太陽の無数の命生む力無数の命滅ぼす力
香川ヒサ『ヤマト・アライバル』
香川ヒサの第八歌集『ヤマト・アライバル』(2015年)に収められた一首です。
地球に生きる生き物にとって、太陽はなくてはならない存在です。人間も動物も植物も、太陽なくして育つことはできず、もしも太陽がなければ、地球はあっという間に凍りついてしまうでしょう。
掲出歌は、太陽の力に注目した歌ですが、その力には二面性があることを詠っています。
ひとつは「無数の命生む力」、もうひとつは「無数の命滅ぼす力」です。
一つ目の「無数の命生む力」は冒頭でも触れた通り、太陽があるからこそ地球上の生物は生きていくことができる、太陽があるからこそ新たな命が生まれるという正の側の力でしょう。
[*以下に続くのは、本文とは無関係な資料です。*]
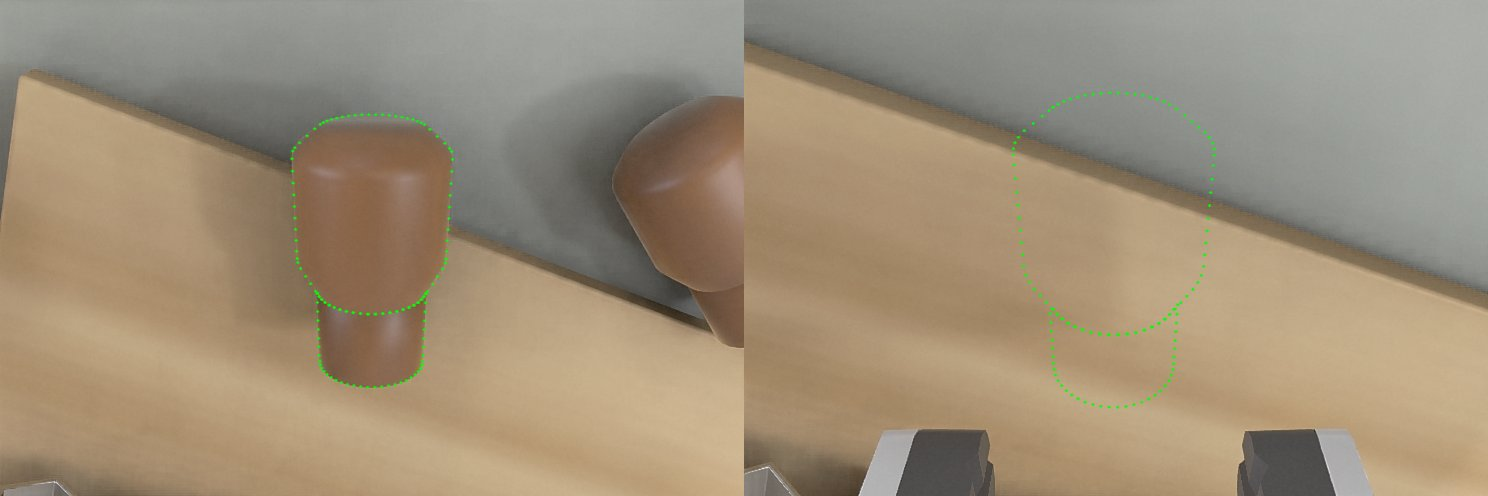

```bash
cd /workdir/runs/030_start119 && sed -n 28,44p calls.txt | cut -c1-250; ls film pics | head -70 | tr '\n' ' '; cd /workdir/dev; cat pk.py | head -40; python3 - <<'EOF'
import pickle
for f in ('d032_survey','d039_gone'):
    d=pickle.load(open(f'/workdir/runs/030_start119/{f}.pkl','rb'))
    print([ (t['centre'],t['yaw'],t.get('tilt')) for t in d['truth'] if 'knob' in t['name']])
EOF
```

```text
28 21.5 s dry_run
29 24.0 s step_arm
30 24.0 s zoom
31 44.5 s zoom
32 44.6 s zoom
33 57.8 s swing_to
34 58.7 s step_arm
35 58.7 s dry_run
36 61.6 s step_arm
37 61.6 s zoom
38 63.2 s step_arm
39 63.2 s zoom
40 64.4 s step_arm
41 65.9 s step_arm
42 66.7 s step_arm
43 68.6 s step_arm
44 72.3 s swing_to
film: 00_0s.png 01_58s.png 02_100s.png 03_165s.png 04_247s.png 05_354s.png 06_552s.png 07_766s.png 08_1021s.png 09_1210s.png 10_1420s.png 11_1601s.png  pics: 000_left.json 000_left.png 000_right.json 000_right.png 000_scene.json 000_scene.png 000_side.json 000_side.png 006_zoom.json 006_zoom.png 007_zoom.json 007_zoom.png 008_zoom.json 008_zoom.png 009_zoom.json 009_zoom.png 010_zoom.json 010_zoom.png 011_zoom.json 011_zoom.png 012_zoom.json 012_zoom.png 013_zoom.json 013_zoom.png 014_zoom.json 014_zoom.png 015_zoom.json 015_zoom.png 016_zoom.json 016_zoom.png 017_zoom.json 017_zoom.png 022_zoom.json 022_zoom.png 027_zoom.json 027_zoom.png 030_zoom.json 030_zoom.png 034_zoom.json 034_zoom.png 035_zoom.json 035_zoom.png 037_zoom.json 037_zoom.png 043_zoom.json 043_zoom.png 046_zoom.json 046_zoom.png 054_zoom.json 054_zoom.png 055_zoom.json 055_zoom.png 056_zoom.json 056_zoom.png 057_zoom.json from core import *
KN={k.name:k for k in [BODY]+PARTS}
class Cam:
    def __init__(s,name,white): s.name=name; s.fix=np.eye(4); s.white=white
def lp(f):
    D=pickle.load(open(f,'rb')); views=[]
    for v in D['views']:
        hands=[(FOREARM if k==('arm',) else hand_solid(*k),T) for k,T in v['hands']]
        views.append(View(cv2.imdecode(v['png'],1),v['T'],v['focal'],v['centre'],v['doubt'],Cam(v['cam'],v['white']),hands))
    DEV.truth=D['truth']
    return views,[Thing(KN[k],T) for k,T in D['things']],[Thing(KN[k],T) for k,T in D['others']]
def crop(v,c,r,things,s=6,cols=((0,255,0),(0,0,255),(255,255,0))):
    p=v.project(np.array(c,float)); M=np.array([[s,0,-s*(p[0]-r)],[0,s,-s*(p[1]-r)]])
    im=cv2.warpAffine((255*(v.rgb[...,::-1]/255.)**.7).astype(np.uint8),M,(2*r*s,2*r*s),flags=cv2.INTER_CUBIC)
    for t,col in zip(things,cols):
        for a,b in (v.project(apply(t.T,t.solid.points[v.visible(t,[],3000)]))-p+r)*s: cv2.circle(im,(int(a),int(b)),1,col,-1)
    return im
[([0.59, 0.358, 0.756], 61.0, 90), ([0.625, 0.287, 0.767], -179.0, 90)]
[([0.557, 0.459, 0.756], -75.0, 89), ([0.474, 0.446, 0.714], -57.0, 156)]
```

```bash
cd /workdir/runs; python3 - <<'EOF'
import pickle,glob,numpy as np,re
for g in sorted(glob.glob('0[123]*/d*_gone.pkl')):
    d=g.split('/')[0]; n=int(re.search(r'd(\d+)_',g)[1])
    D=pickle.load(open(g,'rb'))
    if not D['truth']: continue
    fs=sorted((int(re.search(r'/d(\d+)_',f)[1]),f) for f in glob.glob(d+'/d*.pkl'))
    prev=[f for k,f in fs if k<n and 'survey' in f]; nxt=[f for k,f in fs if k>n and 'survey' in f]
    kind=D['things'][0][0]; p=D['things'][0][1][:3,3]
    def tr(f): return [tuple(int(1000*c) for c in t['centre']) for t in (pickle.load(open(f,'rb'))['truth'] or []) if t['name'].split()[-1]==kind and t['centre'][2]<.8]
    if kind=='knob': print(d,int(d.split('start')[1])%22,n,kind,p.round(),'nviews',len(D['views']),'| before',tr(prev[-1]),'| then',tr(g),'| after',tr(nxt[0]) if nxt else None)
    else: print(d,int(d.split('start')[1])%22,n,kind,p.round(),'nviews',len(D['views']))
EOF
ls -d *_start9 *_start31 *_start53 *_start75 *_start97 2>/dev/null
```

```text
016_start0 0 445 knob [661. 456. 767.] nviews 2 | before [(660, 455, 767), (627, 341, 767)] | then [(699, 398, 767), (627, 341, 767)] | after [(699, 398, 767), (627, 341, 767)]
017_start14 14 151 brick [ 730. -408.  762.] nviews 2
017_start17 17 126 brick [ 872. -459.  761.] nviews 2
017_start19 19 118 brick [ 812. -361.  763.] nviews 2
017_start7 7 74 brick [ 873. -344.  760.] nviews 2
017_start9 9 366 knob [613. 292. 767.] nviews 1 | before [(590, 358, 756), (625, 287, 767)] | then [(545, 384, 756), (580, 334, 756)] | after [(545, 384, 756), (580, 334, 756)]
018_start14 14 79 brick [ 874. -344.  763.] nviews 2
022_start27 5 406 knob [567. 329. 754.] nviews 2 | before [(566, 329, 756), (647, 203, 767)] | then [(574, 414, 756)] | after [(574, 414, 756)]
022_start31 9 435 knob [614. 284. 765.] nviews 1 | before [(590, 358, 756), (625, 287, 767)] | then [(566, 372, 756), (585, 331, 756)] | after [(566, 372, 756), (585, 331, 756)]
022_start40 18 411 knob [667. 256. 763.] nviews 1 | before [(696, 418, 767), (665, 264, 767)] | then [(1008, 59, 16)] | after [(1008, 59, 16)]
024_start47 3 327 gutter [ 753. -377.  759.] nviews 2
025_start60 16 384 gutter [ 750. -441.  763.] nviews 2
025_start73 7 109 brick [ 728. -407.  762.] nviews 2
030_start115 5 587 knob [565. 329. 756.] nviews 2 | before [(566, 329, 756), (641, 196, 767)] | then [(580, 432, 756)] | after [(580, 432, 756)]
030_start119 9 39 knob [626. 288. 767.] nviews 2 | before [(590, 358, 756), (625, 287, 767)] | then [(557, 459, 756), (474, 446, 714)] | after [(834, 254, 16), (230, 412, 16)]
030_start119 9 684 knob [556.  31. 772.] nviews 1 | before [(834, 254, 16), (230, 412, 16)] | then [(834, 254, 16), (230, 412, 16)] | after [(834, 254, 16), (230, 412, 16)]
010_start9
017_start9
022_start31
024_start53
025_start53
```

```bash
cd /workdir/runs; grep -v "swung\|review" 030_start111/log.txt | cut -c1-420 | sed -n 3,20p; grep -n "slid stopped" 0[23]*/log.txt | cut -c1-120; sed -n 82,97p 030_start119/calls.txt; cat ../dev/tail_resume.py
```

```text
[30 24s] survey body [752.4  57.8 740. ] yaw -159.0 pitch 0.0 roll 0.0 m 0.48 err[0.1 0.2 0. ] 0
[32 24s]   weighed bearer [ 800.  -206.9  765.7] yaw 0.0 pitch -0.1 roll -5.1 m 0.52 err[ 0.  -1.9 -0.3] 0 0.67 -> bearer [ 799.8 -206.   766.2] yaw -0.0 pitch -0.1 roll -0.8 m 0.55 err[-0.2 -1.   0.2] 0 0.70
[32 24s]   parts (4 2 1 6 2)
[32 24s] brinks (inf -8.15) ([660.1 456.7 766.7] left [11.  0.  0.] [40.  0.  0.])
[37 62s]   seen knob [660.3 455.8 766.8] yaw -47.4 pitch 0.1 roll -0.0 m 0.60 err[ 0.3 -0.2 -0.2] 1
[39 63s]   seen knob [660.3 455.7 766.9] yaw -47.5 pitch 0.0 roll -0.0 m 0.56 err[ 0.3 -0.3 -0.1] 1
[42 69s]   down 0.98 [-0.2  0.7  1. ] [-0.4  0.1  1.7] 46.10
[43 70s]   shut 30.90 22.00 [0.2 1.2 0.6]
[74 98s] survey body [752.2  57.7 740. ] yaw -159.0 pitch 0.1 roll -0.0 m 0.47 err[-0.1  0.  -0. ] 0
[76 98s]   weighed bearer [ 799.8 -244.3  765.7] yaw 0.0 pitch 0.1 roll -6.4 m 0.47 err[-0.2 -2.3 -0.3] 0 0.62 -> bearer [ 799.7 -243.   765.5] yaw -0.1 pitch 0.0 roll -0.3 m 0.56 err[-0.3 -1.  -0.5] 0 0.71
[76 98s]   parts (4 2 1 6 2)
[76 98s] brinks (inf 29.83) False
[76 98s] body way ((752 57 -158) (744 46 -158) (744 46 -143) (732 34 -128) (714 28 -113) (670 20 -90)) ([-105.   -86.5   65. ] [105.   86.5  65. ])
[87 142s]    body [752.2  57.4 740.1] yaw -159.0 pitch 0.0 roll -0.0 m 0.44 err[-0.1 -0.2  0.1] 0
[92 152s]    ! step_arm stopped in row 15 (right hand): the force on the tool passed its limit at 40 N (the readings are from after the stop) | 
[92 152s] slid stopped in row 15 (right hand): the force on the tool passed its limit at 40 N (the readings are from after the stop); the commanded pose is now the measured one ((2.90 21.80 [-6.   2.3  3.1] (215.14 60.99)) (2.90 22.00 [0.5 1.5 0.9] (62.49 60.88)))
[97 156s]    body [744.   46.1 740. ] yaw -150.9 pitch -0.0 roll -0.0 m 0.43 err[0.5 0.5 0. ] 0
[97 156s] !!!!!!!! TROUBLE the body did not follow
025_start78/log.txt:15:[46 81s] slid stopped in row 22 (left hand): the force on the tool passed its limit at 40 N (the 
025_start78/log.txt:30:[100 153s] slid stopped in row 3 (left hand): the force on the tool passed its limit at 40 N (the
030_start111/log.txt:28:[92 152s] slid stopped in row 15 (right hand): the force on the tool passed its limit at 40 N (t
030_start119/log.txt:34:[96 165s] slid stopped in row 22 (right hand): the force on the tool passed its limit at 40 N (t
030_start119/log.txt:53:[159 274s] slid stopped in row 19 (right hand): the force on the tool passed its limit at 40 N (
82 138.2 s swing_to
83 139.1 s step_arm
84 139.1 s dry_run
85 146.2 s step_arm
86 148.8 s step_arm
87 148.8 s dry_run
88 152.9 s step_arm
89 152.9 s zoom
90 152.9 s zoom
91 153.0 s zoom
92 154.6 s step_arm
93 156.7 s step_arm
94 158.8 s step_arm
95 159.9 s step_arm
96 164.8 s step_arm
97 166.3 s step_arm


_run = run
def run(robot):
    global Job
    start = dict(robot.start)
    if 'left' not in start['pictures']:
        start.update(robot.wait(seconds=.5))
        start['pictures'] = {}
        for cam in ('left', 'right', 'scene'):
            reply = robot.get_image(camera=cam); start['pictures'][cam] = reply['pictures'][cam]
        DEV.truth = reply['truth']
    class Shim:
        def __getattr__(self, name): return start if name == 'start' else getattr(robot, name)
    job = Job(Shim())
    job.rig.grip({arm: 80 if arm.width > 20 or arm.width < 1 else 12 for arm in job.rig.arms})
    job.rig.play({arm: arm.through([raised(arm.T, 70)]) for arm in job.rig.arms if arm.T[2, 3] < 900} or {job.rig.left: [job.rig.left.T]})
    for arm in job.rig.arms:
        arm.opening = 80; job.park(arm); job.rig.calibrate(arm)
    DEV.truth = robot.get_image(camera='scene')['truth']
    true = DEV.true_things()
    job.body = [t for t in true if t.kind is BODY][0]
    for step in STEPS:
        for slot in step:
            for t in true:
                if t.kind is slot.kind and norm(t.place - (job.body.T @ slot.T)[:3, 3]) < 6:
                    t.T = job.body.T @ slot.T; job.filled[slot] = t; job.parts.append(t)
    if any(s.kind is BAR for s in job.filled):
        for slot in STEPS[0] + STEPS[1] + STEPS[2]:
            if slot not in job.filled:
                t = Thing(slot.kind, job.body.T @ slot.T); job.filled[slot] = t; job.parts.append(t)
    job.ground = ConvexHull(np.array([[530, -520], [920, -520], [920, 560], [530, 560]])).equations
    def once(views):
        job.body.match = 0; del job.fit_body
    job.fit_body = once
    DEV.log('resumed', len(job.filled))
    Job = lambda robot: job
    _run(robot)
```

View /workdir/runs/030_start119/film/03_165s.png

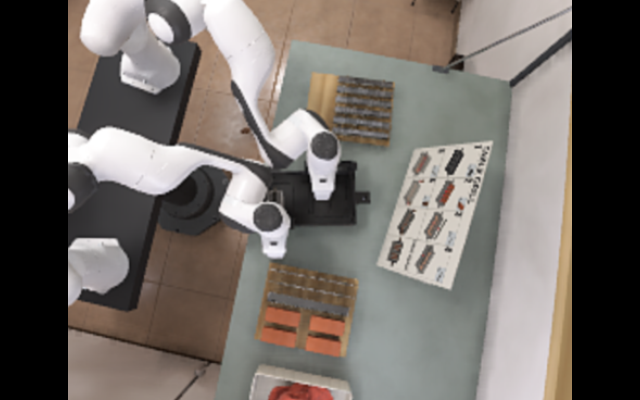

地球が誕生してから、まさに無数の命が生まれて育ってきたことが想像できます。
もうひとつの「無数の命滅ぼす力」は、太陽の力を過度に受けてしまうとその力の大きさがゆえに、生物は滅ぼされてしまうという、そのような力のことでしょう。
紫外線を浴び続けると日焼けしたり、シミになったりするという非常に身近な例を見ても、太陽の力の強さを感じます。熱帯地域において日除けのない場所で人間が何時間も太陽の熱に晒されると、それこそ生死に関わるでしょう。またイカロスが太陽に近づきすぎて、蠟の翼が溶けて墜落死したエピソードなども思い出されるのではないでしょうか。
記録としては残っていなくても、これまでに太陽の力によって無数の命が絶えていった歴史があるのでしょう。
太陽の力は適度に受ければ、大変有益なものとなりますが、まったく太陽の恩恵に預かれないか、反対に太陽の力の影響を過剰に受けてしまうと、それは生物を殺すことにもつながります。
端的に二つの力を並べている構成の歌ですが、太陽の力の正負の両面、そして太陽に関わって生きている地球上の生物の生と死、地球誕生以来の長い時間などを表されていて、スケールの大きさを感じとれる一首ではないでしょうか。